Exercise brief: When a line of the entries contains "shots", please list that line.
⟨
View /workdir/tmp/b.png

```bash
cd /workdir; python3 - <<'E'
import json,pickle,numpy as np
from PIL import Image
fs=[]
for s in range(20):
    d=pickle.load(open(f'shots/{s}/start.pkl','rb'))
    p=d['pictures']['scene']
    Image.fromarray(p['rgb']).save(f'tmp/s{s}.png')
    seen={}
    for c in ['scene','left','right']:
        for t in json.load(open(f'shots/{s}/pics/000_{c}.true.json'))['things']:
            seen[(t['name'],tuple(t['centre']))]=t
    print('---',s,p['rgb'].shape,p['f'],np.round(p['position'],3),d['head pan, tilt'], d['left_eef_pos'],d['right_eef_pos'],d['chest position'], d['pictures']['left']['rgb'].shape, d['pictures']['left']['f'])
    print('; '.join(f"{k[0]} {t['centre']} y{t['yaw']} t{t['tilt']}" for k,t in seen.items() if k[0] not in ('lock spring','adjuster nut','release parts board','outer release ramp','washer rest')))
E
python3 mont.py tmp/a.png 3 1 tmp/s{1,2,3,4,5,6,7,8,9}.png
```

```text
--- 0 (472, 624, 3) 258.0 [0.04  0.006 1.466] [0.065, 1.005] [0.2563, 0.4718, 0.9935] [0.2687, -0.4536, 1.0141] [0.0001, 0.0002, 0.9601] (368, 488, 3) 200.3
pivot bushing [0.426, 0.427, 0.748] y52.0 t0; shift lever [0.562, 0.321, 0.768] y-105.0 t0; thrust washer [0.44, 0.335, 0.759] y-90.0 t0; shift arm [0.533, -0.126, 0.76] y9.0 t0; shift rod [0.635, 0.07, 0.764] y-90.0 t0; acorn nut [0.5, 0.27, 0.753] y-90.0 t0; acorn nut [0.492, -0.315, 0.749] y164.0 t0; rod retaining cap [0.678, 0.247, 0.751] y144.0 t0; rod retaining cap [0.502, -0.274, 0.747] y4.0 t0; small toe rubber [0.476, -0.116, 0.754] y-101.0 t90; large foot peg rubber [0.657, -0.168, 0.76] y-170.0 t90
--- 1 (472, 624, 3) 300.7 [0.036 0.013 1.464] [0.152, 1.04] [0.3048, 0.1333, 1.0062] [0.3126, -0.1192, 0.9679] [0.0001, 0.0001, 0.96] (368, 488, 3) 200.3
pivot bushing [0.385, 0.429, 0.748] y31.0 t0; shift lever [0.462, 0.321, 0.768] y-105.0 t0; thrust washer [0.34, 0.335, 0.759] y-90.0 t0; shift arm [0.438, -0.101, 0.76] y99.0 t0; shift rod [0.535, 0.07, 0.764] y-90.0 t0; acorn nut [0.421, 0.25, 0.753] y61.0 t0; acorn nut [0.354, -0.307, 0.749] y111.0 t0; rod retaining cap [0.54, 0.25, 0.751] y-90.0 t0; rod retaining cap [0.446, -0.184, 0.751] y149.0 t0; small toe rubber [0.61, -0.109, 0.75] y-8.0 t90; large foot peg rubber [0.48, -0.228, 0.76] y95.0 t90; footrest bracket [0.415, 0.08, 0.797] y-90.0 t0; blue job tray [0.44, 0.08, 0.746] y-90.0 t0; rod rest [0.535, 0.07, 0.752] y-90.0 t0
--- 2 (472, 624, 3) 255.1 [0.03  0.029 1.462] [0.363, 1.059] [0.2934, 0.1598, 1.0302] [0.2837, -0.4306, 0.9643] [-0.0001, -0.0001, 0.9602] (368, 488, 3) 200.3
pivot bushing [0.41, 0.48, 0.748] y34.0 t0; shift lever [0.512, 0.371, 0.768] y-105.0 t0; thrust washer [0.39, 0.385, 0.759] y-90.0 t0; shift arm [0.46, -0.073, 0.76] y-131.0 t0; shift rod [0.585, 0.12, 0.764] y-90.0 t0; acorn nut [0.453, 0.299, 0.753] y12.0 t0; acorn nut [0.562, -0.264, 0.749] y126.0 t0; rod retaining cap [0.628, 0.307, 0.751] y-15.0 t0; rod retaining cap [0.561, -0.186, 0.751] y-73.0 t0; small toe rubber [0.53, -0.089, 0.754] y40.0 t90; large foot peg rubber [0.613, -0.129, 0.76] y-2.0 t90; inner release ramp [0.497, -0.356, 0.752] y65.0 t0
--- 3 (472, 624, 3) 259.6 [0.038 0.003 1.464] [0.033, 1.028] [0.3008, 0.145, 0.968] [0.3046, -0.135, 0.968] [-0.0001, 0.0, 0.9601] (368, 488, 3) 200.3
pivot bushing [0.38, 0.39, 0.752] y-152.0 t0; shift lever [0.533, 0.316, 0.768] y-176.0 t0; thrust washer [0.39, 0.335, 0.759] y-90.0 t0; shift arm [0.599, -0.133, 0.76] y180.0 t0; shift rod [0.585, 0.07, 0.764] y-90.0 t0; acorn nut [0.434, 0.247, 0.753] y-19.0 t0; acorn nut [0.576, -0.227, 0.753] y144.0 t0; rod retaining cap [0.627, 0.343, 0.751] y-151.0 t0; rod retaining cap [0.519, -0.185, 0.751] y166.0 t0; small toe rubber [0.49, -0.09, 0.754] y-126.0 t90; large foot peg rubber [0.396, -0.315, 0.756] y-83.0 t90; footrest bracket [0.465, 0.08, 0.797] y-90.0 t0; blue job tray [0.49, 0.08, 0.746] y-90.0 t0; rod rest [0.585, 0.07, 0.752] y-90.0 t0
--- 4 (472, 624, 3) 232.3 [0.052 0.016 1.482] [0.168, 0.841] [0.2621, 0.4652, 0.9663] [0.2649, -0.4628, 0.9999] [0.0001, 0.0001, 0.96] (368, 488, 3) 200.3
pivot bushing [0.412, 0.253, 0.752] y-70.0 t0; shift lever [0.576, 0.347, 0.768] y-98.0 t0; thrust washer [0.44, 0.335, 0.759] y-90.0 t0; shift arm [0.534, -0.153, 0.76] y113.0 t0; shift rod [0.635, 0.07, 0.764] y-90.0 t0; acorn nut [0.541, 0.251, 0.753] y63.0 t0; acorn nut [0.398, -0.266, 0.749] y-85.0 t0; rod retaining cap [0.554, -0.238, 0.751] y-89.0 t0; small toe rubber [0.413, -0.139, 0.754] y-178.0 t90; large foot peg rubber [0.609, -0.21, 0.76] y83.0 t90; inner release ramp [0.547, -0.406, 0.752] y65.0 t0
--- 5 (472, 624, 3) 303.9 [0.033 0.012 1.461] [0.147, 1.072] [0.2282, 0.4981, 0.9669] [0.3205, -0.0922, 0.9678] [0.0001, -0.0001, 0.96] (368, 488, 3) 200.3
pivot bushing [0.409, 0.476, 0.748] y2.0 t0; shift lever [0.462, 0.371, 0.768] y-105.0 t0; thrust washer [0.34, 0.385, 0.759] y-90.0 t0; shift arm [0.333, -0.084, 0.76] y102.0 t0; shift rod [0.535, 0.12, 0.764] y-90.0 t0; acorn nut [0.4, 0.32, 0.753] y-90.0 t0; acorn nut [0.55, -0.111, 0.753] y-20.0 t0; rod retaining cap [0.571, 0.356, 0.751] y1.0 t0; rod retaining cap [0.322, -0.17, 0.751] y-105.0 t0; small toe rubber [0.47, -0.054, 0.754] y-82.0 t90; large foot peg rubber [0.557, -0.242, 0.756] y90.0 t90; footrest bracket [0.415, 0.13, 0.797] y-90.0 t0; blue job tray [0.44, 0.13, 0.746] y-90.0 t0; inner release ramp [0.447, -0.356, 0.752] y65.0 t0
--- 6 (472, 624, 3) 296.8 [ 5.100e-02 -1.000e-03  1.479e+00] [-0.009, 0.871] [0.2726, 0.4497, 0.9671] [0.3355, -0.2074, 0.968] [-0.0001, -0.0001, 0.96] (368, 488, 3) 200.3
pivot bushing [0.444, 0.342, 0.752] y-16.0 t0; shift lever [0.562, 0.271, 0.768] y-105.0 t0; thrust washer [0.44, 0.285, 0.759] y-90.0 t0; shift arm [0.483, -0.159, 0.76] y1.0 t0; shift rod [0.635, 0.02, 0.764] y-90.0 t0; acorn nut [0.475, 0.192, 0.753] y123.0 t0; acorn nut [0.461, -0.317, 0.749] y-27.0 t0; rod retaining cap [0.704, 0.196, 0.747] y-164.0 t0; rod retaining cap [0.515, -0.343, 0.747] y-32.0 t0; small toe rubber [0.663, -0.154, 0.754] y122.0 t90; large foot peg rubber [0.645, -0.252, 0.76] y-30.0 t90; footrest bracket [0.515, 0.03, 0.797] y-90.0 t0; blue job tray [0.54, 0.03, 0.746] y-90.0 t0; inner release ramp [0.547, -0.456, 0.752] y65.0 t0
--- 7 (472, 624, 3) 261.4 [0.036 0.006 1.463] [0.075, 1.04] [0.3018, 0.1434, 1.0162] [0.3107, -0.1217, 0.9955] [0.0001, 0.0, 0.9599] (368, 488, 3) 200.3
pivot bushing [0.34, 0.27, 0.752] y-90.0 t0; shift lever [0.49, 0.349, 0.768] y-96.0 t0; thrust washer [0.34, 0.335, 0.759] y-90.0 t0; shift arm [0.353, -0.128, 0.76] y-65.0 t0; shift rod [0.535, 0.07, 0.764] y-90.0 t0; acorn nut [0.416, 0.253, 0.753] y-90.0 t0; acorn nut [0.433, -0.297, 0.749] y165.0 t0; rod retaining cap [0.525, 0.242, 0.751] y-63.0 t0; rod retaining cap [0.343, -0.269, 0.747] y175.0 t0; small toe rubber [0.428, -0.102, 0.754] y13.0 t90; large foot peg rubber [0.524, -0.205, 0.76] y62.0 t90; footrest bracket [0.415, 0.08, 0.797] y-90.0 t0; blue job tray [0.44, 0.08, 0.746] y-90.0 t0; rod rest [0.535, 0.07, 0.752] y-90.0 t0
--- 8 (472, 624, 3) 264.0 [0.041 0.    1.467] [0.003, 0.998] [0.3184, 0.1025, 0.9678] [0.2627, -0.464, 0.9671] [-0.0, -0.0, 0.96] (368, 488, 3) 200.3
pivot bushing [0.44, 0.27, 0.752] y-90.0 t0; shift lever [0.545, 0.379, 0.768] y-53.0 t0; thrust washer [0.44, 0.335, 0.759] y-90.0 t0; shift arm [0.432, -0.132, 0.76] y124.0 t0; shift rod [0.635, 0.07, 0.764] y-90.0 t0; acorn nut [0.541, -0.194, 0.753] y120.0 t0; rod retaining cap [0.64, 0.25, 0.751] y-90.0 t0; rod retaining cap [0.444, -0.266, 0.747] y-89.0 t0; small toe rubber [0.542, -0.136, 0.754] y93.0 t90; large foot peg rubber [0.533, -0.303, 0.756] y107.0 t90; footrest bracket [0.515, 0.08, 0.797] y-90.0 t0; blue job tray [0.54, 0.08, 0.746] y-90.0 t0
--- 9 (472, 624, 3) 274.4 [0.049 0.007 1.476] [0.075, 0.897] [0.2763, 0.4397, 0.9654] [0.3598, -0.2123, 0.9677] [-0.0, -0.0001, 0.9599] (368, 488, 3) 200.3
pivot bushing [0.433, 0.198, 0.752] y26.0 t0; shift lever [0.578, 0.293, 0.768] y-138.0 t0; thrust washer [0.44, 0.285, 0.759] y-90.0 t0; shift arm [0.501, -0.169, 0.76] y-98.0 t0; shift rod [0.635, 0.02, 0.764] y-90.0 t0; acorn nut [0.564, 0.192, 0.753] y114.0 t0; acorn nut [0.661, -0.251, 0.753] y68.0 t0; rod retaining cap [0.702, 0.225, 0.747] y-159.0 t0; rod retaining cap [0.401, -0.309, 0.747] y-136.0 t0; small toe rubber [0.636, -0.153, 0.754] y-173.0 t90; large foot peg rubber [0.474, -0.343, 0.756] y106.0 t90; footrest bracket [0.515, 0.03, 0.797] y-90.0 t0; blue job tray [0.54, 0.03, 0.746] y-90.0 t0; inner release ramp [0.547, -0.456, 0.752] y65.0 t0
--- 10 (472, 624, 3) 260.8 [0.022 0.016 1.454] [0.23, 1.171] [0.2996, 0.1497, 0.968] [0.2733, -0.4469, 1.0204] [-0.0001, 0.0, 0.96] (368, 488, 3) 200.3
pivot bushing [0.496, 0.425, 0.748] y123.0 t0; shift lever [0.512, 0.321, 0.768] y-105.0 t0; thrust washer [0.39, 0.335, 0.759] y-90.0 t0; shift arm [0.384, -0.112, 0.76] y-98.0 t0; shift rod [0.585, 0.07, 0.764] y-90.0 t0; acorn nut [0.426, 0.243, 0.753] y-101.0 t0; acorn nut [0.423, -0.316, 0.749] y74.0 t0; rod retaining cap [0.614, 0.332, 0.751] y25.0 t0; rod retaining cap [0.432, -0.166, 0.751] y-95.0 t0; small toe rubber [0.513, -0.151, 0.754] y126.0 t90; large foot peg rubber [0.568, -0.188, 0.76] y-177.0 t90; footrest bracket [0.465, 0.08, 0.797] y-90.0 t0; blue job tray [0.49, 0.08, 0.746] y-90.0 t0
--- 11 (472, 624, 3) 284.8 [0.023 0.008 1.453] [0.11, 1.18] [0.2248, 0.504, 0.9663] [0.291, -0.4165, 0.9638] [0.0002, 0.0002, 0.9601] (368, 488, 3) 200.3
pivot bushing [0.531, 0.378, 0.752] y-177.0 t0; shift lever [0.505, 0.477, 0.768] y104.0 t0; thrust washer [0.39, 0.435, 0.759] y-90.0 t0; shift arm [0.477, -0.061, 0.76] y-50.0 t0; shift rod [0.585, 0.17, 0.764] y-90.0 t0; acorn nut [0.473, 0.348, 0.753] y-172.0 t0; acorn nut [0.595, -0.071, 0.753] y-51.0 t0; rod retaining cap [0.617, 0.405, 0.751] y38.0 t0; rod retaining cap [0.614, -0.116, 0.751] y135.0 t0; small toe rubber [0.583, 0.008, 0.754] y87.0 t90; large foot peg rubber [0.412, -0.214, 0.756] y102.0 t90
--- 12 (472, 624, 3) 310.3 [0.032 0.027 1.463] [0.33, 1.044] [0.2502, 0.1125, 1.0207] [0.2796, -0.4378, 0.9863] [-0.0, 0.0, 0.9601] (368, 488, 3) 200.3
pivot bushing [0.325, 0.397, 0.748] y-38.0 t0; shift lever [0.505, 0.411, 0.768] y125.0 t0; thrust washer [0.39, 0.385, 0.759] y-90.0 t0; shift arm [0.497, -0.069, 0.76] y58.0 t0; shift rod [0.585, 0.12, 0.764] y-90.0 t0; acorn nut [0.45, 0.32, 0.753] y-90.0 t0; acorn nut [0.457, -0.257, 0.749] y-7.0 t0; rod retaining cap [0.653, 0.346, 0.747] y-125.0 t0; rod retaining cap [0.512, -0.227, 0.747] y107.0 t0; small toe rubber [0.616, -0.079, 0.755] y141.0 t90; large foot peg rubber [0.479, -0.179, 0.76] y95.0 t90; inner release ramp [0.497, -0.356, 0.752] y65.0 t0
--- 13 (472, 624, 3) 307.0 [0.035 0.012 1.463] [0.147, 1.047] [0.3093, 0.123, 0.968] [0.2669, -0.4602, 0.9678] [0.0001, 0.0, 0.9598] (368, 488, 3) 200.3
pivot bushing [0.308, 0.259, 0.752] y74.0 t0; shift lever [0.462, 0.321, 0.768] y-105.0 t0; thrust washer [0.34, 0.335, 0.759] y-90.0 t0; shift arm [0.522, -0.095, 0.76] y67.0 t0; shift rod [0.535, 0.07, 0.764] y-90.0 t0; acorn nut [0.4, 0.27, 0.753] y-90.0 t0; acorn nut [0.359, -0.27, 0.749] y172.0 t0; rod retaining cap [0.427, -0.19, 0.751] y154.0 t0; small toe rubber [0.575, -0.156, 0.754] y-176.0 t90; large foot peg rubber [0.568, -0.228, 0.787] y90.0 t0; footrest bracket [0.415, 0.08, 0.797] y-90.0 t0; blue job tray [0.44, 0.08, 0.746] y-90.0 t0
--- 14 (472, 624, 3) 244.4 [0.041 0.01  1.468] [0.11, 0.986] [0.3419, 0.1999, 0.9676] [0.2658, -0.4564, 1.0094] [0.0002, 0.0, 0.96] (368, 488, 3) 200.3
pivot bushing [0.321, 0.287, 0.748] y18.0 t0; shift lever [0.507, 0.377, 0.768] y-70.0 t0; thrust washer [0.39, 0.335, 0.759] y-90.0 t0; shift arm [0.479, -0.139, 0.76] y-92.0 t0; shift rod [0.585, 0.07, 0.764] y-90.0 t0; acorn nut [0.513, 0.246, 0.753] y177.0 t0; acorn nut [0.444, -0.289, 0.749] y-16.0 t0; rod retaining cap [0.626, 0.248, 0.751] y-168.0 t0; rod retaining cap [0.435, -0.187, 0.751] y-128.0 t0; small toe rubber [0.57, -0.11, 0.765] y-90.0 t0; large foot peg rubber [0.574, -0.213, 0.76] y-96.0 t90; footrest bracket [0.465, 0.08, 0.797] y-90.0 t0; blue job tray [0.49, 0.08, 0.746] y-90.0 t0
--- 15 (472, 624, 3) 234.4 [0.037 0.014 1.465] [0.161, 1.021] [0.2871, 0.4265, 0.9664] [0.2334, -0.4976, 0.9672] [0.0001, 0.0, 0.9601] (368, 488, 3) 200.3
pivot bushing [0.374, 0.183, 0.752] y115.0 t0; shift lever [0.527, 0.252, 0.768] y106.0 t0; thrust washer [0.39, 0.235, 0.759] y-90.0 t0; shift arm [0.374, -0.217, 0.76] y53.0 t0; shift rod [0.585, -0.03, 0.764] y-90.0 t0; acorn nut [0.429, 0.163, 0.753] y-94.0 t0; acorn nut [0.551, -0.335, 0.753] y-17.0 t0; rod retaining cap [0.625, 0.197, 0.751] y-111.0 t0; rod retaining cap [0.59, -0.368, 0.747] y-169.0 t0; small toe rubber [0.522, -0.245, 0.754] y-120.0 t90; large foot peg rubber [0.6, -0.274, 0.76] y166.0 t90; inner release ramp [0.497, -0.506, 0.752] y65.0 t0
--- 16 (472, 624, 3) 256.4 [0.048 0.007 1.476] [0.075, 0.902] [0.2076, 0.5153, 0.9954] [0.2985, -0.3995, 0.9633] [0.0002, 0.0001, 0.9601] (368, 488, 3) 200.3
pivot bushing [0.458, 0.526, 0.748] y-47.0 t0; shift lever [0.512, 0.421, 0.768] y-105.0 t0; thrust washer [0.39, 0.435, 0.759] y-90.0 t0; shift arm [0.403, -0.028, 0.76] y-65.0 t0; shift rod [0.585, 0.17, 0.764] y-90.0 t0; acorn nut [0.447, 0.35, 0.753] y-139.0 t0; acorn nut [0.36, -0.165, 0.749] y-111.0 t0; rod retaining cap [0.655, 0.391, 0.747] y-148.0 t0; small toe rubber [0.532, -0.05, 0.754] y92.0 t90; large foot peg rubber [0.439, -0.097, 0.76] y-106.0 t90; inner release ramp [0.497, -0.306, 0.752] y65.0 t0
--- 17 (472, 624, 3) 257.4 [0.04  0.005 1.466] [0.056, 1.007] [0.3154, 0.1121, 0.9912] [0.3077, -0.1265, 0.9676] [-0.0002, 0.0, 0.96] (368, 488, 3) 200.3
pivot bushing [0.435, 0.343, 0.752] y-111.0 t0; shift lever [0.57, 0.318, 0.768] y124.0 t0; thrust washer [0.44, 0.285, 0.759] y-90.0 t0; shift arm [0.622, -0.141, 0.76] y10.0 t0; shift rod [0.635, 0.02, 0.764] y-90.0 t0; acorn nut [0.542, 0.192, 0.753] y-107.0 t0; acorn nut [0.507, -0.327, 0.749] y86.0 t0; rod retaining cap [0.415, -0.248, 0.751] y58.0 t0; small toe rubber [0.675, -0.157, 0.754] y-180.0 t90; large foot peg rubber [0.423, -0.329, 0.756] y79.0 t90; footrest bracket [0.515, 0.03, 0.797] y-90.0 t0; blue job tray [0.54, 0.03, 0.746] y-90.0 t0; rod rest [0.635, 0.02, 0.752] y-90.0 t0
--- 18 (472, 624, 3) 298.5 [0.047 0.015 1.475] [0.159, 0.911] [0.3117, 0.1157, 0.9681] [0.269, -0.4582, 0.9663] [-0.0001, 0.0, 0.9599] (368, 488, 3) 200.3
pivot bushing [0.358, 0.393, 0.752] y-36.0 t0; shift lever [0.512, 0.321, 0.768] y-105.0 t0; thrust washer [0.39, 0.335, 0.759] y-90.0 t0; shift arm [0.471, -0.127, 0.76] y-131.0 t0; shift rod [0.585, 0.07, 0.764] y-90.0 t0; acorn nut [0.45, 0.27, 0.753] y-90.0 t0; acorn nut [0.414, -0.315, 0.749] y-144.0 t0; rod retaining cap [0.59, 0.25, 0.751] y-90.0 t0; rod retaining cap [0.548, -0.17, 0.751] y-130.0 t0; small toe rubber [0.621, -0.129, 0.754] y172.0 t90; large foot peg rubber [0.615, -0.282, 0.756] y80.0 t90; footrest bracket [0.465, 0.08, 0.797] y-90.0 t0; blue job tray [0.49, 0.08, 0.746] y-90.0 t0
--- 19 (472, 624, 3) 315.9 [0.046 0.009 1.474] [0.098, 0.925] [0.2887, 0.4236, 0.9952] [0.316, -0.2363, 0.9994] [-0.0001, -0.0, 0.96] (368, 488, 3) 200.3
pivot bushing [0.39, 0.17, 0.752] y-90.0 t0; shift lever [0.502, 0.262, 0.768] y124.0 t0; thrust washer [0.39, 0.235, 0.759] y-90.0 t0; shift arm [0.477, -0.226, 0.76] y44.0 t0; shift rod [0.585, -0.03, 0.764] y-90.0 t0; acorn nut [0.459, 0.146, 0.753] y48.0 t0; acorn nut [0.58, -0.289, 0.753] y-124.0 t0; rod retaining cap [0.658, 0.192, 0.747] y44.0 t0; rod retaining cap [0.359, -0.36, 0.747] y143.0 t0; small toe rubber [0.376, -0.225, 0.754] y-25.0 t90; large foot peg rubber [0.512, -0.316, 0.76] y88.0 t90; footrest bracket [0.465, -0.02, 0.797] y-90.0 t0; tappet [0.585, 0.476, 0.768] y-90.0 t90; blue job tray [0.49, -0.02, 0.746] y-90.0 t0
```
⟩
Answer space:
    d=pickle.load(open(f'shots/{s}/start.pkl','rb'))
        for t in json.load(open(f'shots/{s}/pics/000_{c}.true.json'))['things']:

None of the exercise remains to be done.